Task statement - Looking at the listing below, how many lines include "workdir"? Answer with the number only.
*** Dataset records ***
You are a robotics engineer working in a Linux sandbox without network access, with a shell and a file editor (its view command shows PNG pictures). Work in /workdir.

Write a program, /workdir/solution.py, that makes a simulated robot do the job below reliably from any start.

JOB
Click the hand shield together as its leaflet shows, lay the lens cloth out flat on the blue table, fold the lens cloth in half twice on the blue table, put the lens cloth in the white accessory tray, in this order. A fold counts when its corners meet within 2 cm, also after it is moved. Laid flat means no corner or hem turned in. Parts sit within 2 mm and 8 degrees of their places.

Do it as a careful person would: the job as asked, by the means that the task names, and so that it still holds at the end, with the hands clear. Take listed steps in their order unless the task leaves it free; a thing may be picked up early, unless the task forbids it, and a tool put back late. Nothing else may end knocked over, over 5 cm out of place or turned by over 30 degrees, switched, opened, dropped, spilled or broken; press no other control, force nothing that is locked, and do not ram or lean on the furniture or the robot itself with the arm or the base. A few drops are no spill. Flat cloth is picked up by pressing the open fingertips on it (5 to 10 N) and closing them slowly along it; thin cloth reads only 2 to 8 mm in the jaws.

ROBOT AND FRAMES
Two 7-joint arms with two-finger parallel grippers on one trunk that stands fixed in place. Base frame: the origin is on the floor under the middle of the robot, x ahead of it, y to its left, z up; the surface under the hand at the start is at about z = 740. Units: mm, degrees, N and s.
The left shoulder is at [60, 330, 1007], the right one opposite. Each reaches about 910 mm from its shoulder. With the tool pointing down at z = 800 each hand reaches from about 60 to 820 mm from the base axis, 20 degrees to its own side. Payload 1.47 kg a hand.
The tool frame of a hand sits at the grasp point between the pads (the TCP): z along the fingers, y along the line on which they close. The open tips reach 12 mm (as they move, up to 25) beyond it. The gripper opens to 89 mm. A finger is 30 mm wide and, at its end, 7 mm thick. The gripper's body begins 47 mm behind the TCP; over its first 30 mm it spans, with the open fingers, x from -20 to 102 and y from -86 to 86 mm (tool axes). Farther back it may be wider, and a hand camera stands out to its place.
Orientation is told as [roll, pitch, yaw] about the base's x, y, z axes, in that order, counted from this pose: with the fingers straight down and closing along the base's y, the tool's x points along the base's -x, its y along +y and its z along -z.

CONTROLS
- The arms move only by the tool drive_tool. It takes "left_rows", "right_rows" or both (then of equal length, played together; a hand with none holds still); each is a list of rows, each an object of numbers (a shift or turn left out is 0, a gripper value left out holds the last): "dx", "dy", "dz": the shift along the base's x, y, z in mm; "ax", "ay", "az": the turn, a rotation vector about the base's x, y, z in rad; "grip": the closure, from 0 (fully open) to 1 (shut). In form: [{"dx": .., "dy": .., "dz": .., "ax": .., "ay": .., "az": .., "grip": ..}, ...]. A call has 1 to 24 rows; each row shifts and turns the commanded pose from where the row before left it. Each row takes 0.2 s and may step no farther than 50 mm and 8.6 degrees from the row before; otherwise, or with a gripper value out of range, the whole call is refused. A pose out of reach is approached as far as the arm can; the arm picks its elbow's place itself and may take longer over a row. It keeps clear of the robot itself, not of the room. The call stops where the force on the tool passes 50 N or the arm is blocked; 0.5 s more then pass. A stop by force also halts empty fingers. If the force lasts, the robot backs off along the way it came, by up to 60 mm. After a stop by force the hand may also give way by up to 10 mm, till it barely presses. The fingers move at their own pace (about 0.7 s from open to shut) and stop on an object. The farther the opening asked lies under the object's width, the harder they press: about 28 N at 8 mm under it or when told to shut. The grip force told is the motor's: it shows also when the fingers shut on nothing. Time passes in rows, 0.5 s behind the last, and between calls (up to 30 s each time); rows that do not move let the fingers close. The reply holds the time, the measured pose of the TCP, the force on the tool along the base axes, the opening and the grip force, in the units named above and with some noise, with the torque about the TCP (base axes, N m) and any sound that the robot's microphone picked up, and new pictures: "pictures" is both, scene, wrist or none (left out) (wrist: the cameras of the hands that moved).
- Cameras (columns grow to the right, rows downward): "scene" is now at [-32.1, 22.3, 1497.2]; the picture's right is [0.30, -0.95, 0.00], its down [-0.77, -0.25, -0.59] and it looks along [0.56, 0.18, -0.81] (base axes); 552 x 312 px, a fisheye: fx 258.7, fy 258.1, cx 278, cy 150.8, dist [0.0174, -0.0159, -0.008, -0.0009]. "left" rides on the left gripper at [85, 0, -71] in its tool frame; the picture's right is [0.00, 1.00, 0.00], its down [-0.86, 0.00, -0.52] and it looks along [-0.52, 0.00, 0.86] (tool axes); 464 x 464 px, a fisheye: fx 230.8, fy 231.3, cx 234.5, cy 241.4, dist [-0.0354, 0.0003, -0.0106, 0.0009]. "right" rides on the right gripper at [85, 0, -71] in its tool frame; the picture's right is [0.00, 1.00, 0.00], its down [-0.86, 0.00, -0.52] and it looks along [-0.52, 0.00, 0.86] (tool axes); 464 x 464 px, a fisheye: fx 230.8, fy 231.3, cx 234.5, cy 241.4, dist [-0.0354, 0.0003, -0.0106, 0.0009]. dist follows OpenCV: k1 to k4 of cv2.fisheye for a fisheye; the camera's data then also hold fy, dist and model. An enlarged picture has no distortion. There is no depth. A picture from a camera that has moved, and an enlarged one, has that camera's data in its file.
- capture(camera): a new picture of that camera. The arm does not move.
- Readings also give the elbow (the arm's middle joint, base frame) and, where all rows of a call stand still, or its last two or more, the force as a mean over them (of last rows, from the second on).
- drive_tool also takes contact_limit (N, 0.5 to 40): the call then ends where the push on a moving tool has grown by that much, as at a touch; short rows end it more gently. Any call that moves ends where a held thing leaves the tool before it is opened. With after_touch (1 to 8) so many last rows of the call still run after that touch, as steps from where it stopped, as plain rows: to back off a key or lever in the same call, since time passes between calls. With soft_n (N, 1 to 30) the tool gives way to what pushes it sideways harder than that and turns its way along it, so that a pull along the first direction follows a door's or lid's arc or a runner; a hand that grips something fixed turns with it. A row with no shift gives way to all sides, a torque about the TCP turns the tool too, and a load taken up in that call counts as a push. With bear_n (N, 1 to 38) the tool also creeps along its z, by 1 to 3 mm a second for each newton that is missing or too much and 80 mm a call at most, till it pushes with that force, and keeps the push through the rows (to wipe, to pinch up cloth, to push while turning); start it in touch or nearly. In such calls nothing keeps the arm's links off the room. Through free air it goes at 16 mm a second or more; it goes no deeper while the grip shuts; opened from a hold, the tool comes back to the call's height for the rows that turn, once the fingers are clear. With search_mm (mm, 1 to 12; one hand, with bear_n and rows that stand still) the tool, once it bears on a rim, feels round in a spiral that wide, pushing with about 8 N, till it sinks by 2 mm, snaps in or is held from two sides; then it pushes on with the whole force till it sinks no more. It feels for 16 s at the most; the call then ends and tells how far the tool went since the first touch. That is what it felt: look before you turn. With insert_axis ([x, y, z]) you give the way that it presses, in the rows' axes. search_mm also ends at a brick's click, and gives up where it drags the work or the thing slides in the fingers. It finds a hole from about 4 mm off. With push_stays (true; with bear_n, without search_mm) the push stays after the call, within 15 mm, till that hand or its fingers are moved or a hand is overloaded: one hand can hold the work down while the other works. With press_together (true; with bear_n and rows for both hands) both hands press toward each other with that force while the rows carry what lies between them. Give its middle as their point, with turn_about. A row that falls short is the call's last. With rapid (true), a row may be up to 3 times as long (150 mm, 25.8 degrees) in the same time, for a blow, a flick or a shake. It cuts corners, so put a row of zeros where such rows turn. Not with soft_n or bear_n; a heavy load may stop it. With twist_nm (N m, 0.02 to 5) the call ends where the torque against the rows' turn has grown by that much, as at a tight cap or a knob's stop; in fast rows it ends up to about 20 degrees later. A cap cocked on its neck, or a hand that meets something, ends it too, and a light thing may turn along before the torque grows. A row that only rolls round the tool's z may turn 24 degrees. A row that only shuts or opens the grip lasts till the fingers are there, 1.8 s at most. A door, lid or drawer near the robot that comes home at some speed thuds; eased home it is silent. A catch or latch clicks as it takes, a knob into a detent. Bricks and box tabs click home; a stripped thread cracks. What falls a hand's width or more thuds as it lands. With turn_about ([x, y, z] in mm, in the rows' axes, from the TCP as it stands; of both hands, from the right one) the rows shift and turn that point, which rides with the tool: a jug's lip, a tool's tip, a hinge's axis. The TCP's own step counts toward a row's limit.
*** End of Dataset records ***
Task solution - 2